The strongest reaction was that the document confuses speeding up output with building a real business. People broadly accepted that AI has made prototyping, copy generation, research, and certain operational tasks much cheaper. They did not buy the implied leap from faster production to easier company-building. The recurring point was that distribution, credibility, customer access, and
product-market fit are still the bottlenecks, and AI may even worsen them by flooding markets with more lookalike products and more automated outreach. Several readers called out the especially thin
go-to-market advice, arguing that
SEO, audience-building, sales relationships, and trust still compound over time and cannot be compressed into an afternoon by prompting Claude.

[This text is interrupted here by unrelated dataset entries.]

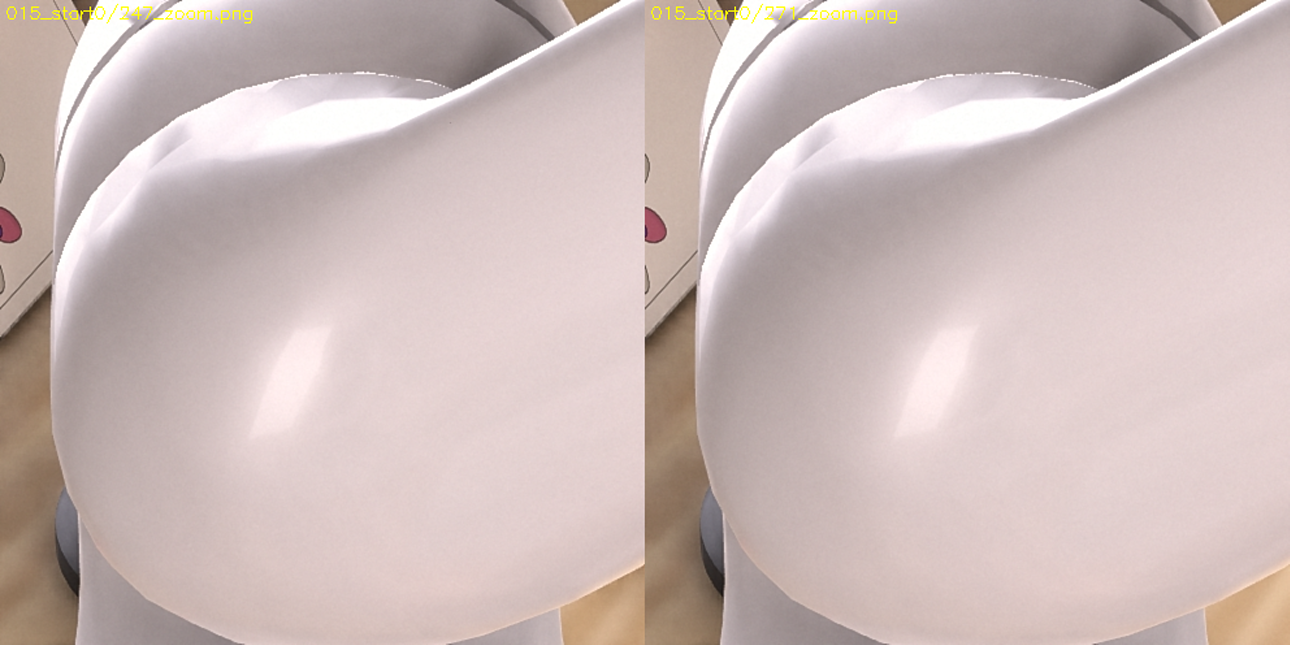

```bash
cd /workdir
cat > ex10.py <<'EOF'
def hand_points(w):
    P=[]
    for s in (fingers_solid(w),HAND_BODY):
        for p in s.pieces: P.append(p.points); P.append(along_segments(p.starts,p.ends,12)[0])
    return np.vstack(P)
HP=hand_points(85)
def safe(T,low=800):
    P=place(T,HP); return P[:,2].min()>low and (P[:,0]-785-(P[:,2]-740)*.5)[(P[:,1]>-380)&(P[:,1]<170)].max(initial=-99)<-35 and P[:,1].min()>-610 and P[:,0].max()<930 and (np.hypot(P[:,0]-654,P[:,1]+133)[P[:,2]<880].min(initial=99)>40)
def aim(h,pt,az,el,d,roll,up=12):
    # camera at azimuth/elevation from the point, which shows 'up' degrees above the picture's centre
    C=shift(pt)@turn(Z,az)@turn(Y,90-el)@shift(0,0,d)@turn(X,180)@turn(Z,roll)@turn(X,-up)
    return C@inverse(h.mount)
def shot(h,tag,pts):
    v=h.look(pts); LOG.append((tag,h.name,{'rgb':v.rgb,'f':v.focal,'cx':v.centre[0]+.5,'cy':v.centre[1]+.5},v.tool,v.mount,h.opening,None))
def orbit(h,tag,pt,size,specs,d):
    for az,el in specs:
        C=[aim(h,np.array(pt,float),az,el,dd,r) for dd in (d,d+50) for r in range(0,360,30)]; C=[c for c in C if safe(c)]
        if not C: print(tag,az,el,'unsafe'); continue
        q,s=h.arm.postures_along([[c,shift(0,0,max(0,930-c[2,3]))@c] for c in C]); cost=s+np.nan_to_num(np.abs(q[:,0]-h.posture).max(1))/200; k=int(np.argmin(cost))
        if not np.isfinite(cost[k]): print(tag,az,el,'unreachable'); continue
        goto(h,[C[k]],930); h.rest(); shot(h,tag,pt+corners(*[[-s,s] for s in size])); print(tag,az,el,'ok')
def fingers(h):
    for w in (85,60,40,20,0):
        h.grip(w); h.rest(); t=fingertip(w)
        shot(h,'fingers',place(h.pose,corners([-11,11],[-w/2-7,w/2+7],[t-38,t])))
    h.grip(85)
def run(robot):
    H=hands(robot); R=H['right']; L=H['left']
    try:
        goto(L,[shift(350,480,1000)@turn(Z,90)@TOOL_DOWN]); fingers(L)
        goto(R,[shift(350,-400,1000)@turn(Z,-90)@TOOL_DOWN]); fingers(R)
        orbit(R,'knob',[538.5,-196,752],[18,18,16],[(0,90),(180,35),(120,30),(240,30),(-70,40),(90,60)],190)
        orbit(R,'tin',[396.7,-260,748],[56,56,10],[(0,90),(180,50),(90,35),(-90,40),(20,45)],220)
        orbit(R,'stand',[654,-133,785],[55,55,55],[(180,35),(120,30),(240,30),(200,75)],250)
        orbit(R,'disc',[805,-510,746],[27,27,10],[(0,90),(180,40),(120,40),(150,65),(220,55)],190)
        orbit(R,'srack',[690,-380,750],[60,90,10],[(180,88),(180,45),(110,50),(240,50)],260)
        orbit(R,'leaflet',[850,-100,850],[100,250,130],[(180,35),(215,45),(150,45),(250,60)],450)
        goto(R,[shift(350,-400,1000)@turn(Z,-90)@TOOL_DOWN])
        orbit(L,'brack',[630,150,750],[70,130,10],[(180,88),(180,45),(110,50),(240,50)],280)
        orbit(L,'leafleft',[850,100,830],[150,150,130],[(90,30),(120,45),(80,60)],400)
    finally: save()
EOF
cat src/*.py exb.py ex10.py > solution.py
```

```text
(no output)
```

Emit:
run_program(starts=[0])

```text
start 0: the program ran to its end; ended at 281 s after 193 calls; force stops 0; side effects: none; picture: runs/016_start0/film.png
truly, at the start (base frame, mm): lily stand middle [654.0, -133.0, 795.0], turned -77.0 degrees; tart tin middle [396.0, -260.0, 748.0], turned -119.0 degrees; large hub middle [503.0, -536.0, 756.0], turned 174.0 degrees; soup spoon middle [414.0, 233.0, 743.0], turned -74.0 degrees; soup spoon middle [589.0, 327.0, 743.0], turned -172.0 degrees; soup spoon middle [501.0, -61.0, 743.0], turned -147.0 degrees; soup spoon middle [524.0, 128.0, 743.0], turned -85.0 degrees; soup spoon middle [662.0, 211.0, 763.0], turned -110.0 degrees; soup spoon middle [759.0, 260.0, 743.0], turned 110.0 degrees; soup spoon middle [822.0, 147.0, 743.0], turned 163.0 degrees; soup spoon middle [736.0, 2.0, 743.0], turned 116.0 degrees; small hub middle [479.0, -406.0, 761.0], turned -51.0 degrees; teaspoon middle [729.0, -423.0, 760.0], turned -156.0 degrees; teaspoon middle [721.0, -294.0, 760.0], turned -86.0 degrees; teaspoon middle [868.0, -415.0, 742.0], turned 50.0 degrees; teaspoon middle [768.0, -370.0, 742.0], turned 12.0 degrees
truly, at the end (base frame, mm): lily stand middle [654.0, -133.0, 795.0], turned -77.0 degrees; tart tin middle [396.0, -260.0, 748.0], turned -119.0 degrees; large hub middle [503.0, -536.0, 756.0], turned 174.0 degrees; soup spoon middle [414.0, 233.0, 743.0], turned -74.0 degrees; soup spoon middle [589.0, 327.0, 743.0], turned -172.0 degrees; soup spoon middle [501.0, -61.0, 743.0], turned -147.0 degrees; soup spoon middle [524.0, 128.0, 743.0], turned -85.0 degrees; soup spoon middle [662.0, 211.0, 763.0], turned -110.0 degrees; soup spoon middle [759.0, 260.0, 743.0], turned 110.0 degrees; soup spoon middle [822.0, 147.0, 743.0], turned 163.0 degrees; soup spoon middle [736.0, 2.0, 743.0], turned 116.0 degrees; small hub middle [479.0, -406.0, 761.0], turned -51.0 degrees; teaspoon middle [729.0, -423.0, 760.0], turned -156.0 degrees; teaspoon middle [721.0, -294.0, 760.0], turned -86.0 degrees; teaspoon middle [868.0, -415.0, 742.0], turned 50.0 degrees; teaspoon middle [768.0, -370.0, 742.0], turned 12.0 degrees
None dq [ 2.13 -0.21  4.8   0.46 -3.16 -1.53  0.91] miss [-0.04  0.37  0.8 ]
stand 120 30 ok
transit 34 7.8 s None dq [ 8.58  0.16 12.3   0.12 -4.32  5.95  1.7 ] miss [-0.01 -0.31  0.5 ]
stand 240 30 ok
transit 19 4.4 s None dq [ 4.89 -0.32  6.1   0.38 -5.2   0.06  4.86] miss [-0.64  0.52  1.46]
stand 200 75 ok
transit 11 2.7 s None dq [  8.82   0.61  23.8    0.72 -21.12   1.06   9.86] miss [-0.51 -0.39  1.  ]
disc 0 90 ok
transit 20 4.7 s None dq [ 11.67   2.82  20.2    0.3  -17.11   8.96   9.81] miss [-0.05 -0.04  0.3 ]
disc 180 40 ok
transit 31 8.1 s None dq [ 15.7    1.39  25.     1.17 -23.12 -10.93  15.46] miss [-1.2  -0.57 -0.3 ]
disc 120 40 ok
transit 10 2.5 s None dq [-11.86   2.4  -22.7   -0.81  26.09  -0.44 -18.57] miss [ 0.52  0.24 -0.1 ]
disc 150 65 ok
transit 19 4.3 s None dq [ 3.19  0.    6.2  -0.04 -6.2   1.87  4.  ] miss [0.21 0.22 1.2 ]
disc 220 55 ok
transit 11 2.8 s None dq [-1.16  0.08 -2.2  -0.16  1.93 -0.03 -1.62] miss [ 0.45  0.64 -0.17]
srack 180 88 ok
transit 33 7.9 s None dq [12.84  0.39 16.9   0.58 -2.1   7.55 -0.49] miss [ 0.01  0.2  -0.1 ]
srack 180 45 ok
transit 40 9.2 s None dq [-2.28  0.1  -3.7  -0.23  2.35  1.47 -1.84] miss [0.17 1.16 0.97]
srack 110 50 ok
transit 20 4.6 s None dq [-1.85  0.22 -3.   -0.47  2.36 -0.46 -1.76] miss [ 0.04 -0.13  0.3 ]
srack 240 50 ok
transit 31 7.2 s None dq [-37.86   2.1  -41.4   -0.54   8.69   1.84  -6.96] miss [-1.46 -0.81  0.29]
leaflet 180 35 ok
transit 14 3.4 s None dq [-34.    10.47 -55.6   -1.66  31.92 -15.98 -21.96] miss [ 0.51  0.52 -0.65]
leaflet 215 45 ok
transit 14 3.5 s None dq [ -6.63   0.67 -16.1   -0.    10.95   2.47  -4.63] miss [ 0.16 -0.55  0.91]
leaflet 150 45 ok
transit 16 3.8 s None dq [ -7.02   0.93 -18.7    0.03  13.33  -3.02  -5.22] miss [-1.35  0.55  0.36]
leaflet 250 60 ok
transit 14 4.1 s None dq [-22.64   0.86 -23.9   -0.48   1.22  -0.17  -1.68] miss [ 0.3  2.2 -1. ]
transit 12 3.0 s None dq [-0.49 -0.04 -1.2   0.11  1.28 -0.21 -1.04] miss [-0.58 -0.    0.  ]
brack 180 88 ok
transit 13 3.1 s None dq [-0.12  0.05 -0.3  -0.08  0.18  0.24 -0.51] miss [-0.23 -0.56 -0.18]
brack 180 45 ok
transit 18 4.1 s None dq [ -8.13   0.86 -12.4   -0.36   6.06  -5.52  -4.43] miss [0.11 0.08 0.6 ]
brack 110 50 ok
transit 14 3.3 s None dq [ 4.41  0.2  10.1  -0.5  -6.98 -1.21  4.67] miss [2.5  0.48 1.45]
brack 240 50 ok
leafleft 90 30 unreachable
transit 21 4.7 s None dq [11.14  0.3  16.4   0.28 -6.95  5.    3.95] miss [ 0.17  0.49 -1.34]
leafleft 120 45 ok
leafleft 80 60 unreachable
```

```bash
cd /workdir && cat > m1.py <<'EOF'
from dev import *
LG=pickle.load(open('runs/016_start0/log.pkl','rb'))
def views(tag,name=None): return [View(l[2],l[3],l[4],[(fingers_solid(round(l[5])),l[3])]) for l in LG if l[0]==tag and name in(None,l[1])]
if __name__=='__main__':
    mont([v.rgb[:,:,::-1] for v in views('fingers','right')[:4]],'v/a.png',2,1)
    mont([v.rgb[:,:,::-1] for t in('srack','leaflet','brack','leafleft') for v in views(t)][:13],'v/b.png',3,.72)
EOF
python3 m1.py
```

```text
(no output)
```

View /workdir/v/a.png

A second theme was platform risk and incentives. Anthropic is telling people to build businesses on top of its stack while also competing for the same AI-driven value pool. That made the guide sound less like neutral advice and more like a vendor trying to increase
token consumption and ecosystem dependence. For founders outside the US, that concern expanded into geopolitical and platform risk. If your product, workflow, or margins depend on one US model provider, policy shocks or access changes can wipe out the business.
There was still a real signal underneath the cynicism. A number of comments agreed that AI genuinely changes who gets to make software and internal tools. It lowers the cost of building niche products, solo workflows, and small-business automation that were never worth staffing before. That is a different opportunity from the billion-dollar startup fantasy in the PDF. The credible use case is not “Claude makes founding easy.” It is that AI makes more low-scale software and workflow customization economically possible. Even people sympathetic to the shift kept drawing the same line: use AI as leverage, but do not confuse generated artifacts with validated demand or a durable moat.